EXPOSÉ GÉNÉRAL
Mesdames, Messieurs,
Adoptée par le Sénat le 29 janvier 2015, la proposition de loi organique portant diverses dispositions relatives à Saint-Barthélemy présentée par notre collègue Michel Magras a été adoptée, le 3 juin suivant, par la commission des lois de l'Assemblée nationale sans modification. Après avoir adopté six amendements présentés par son rapporteur, l'Assemblée nationale a adopté, en séance publique, ce texte le 11 juin 2015.
Le rapporteur de l'Assemblée nationale, M. Daniel Gibbes, a respecté l'esprit du travail du Sénat qui avait unanimement approuvé le texte élaboré. Ainsi, au terme de la première lecture dans chaque assemblée, neuf articles ont été adoptés dans les mêmes termes (articles 1 er , 3, 4, 4 bis , 6, 7, 10, 12 et 13) tandis que trois articles font l'objet d'une suppression conforme (articles 2, 5 et 8). Pour trois articles, l'Assemblée nationale s'est tenue à des modifications rédactionnelles ou de coordination (articles 9, 11 et 12 A).
L'Assemblée nationale a donc approuvé l'ensemble des nouvelles mesures relatives au fonctionnement de la collectivité de Saint-Barthélemy, n'apportant des modifications substantielles que pour l'exercice des compétences locales à l'égard de celles de l'État. Cette question avait déjà fait l'objet des discussions les plus approfondies au Sénat car les règles constitutionnelles en ce domaine offrent des possibilités sans équivalent aux collectivités d'outre-mer mais les enserrent dans un cadre strict.
La spécificité des collectivités d'outre-mer se traduit par la faculté, donnée par l'article 74 de la Constitution, au législateur organique de prévoir qu'une collectivité d'outre-mer « peut participer, sous le contrôle de l'État, à l'exercice des compétences qu'il conserve, dans le respect des garanties accordées sur l'ensemble du territoire national pour l'exercice des libertés publiques ». Suivant la procédure fixée par la loi organique, l'assemblée délibérante peut adopter des propositions ou projets d'actes locaux pour fixer des règles dans les domaines de compétence de l'État. Si ces propositions ou projets d'actes locaux sont approuvés par les organes de l'État, ils peuvent être définitivement adoptés par la collectivité et entrer en vigueur sur son territoire. En matière normative dans un domaine de compétence de l'État, la collectivité d'outre-mer peut disposer, sur habilitation expresse du législateur organique, d'un pouvoir de proposition. L'État qui accorde son approbation par décret, éventuellement ratifié par le Parlement lorsque sont en cause des matières législatives, conserve un plein pouvoir d'appréciation en opportunité pour agréer ces actes car l'État reste le seul titulaire de la compétence. Le conseil territorial de Saint-Barthélemy ne peut adopter la délibération que dans les mêmes termes que ceux arrêtés par l'État.

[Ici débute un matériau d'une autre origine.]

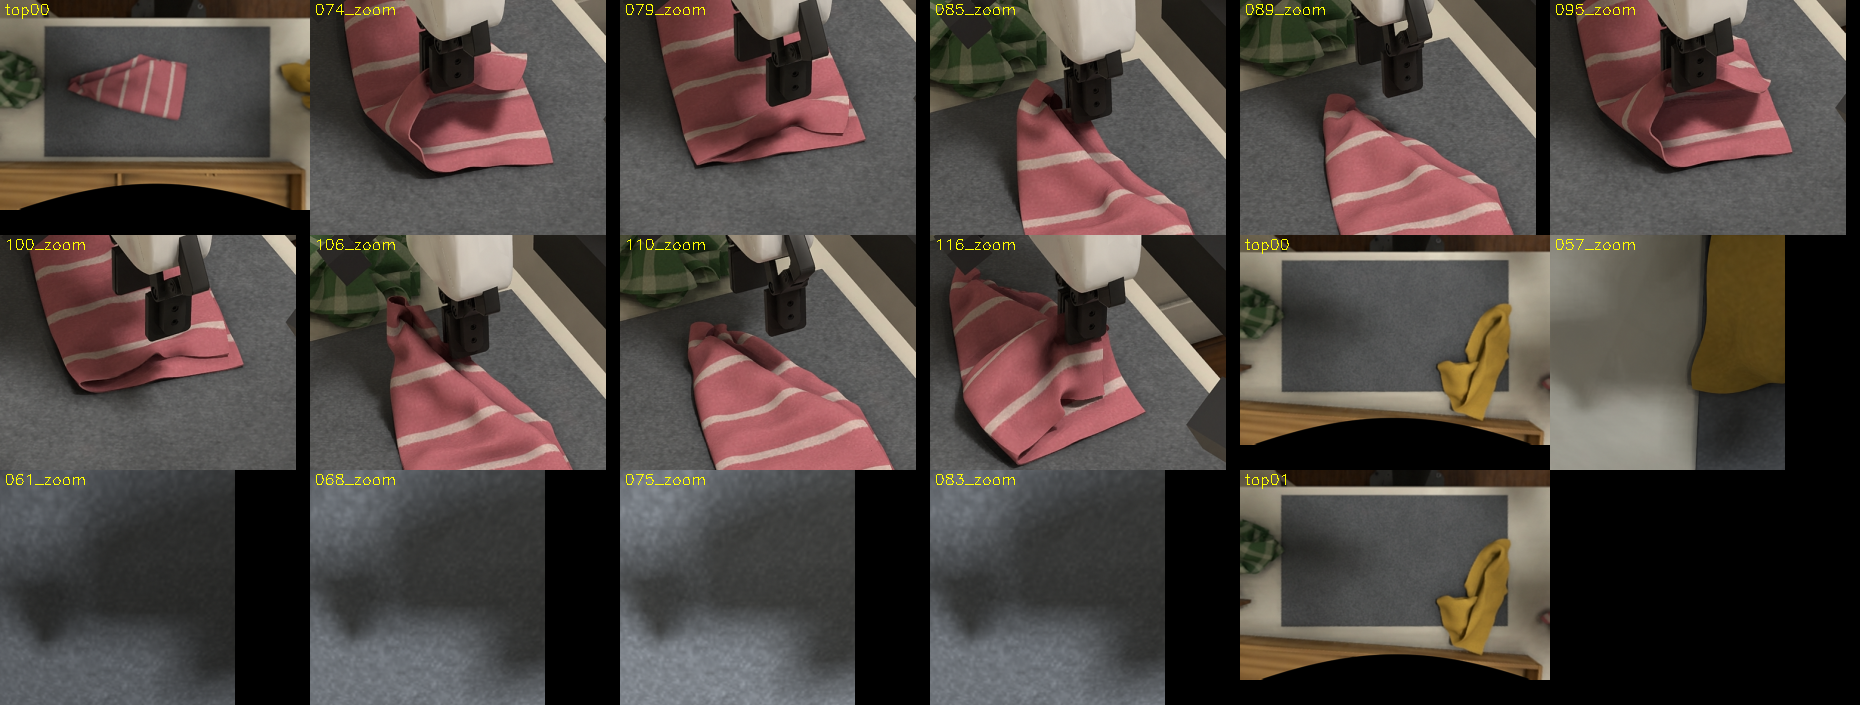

Sur cette partie du texte, l'Assemblée nationale s'est écartée du Sénat sur deux points. Toutefois, ces modifications ne contreviennent pas à la position exprimée par le Sénat en première lecture.
I. LA PROCÉDURE EN CAS D'INACTION GOUVERNEMENTALE POUR APPROUVER OU NON LES PROPOSITIONS OU PROJETS D'ACTES LOCAUX DE LA COLLECTIVITÉ DE SAINT-BARTHÉLEMY
L'Assemblée nationale n'a pas retenu la procédure prévue par le Sénat lorsqu'au-delà du délai imparti, le Gouvernement ne prend aucune décision s'agissant de l'approbation de propositions ou projets d'actes locaux. Actuellement, passé ce délai de deux mois et en l'absence de décision expresse de refus ou d'approbation, même partielle, les actes locaux soumis à approbation ne peuvent entrer en vigueur. L'absence de décision explicite ne fait pas naître, à l'expiration du délai, de décision implicite 1 ( * ) . Cette approbation gouvernementale est, pour les matières législatives, un préalable à la ratification parlementaire, l' inertie gouvernementale empêchant donc le Parlement d'examiner les propositions ou projets d'actes locaux soumis à approbation .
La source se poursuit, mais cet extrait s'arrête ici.